Fin avril, des alertes ont été lancées après description de syndromes inflammatoires multisystémiques pédiatriques ressemblant à la maladie de Kawasaki, une nouvelle entité pathologique également dénommée PIMS*, ou MIS-C**, terme actuellement retenu par l’Organisation mondiale de la santé.

La responsabilité du Sars-CoV-2 dans la survenue du MIS-C est probable. « Car, explique le Pr Ulrich Meinzer, pédiatre à l’hôpital Robert Debré de Paris, ce syndrome a été retrouvé avec une fréquence accrue dans les régions, où le Sars-CoV-2 a beaucoup circulé, et dans les semaines suivant un pic de l’infection Covid-19 alors que les autres virus respiratoires étaient absents ». Une étude effectuée sur la période 2005-2020 à l’hôpital Robert Debré a ainsi rapporté une augmentation de 497 % de « maladies de Kawasaki like » à ce moment (1). De plus, « les tests virologiques ou sérologiques étaient positifs chez plus des deux tiers des jeunes patients ». Au vu des études, dont l’une nationale réalisée par Santé publique France, on peut penser qu’autour de 50 enfants avaient été touchés début septembre par un MIS-C en Île-de France et autour de 150 à 200 en France.

 

 

Ce syndrome touche des enfants de 5 à 12 ans alors que les patients ayant une maladie de Kawasaki habituelle ont en général moins de 5 ans. Elle nécessite, environ 2 fois sur 3, une prise en charge en soins intensifs avec, le plus souvent, prescription de médicaments inotropes. Dans la moitié des cas, une myocardite est présente cliniquement et parfois une péricardite. On observe comme dans la maladie de Kawasaki classique une fièvre au-delà de 39 °C (40 °C dans les formes sévères), des signes cutanéo-muqueux (rash, œdèmes des mains et pieds, atteinte des lèvres, conjonctivites), mais aussi fréquemment des signes de choc toxique et de défaillance multiviscérale (2). A la différence de la maladie de Kawasaki classique, la symptomatologie digestive est souvent bruyante avec diarrhée, douleurs abdominales. Les jeunes malades présentent plus souvent aussi un syndrome d’activation macrophagique et un état inflammatoire marqué.
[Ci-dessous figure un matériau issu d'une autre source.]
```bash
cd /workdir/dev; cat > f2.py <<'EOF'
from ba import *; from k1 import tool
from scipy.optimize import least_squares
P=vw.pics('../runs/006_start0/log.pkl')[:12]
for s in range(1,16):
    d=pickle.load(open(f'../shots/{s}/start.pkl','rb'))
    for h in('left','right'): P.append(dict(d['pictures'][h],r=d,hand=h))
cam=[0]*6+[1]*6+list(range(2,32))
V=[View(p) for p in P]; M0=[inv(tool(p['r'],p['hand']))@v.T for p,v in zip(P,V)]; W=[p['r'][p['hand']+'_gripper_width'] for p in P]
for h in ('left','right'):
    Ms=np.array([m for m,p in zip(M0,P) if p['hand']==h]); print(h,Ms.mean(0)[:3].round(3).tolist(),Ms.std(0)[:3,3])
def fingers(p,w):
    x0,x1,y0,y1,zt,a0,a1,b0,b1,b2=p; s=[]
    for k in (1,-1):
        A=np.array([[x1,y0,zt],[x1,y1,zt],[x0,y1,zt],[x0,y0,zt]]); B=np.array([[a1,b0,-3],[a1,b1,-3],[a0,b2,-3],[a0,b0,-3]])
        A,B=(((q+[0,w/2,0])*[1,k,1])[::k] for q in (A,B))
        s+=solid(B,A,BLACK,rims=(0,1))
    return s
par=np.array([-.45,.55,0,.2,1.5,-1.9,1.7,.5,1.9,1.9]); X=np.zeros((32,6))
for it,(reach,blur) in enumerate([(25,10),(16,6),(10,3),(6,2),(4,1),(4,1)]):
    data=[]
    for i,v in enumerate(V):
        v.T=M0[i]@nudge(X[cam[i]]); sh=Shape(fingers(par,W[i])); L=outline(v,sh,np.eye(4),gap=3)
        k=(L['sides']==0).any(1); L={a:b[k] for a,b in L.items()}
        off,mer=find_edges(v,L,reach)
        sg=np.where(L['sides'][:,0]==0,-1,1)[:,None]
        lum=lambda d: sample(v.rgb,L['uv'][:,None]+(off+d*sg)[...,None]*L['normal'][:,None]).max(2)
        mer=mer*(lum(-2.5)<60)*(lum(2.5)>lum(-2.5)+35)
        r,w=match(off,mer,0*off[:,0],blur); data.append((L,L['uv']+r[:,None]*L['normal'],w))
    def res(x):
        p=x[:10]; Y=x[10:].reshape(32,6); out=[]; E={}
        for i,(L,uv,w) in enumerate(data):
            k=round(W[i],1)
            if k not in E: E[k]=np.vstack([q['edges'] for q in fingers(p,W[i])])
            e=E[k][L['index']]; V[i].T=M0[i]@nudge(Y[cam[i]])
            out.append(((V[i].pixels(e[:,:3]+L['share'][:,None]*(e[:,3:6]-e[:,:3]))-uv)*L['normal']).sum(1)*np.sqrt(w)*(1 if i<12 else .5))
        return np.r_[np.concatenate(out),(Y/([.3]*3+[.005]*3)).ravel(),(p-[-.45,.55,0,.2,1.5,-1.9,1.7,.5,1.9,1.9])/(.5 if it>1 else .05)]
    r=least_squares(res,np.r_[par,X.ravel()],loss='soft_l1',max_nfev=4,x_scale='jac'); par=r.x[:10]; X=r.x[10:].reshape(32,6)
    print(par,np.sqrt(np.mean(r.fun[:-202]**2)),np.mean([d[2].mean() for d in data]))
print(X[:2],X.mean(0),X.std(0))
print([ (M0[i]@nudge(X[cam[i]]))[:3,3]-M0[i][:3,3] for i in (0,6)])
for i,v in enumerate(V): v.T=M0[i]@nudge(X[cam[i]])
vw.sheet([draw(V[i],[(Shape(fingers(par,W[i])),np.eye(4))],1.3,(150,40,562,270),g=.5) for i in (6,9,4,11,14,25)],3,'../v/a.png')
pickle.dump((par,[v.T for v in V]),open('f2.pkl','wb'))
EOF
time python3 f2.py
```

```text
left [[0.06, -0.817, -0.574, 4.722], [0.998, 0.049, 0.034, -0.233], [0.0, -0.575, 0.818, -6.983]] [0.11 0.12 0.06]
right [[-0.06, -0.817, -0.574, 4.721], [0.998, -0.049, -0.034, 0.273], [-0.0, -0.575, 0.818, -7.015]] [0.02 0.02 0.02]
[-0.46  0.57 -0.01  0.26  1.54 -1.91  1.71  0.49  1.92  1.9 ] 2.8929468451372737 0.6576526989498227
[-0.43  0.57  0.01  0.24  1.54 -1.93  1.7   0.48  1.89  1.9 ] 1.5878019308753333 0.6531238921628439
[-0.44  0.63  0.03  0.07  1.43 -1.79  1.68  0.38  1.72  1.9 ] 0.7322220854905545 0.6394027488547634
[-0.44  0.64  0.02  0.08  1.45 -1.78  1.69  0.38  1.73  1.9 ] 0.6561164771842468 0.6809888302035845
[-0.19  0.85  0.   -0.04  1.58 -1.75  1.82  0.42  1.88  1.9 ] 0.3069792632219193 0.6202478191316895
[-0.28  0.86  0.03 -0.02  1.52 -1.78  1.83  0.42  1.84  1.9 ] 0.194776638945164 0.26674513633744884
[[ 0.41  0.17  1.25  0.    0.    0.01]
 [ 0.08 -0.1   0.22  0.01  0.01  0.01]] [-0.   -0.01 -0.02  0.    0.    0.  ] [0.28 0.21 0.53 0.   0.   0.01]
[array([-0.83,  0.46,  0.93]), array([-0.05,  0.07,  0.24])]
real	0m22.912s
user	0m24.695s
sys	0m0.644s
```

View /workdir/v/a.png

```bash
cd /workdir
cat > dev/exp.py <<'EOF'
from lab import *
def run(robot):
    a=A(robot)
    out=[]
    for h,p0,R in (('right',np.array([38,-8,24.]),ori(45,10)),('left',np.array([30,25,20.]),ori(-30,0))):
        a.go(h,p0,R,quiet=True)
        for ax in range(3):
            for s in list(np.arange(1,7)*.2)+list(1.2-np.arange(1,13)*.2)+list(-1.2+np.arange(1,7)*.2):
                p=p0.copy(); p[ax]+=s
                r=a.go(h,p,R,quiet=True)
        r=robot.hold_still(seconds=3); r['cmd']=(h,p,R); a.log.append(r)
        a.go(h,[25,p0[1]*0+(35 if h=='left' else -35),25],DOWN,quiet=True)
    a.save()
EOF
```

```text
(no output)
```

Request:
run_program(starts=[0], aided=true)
« On ne sait encore s’il s’agit d’un phénotype particulier de la maladie de Kawasaki ou d’une maladie à part. Mais, le fait que le pic d’apparition des symptômes ait été relevé 4 à 5 semaines après le pic d’infection par la Covid-19 fait penser qu’il s’agit d’un syndrome post-viral », complète le Pr Meinzer. Notons à ce propos que des facteurs viraux sont également incriminés dans la maladie de Kawasaki traditionnelle, et l’étude rétrospective, menée à l’hôpital Robert Debré, a identifié un pic d’hospitalisations (+ 365%) pour celle-ci en décembre 2009 lors de la pandémie de grippe H1N1 (1).

 

Prédisposition génétique

S’agissant du MIS-C, l’existence de prédispositions génétiques, différentes de la maladie de Kawasaki classique, sont suspectées. « Ce syndrome inflammatoire n’a pas été retrouvé en Corée, alors que la maladie de Kawasaki est répandue en Asie. En revanche, les enfants d’origine africaine ou caribéenne semblent plus souvent atteints par le MIS-C ».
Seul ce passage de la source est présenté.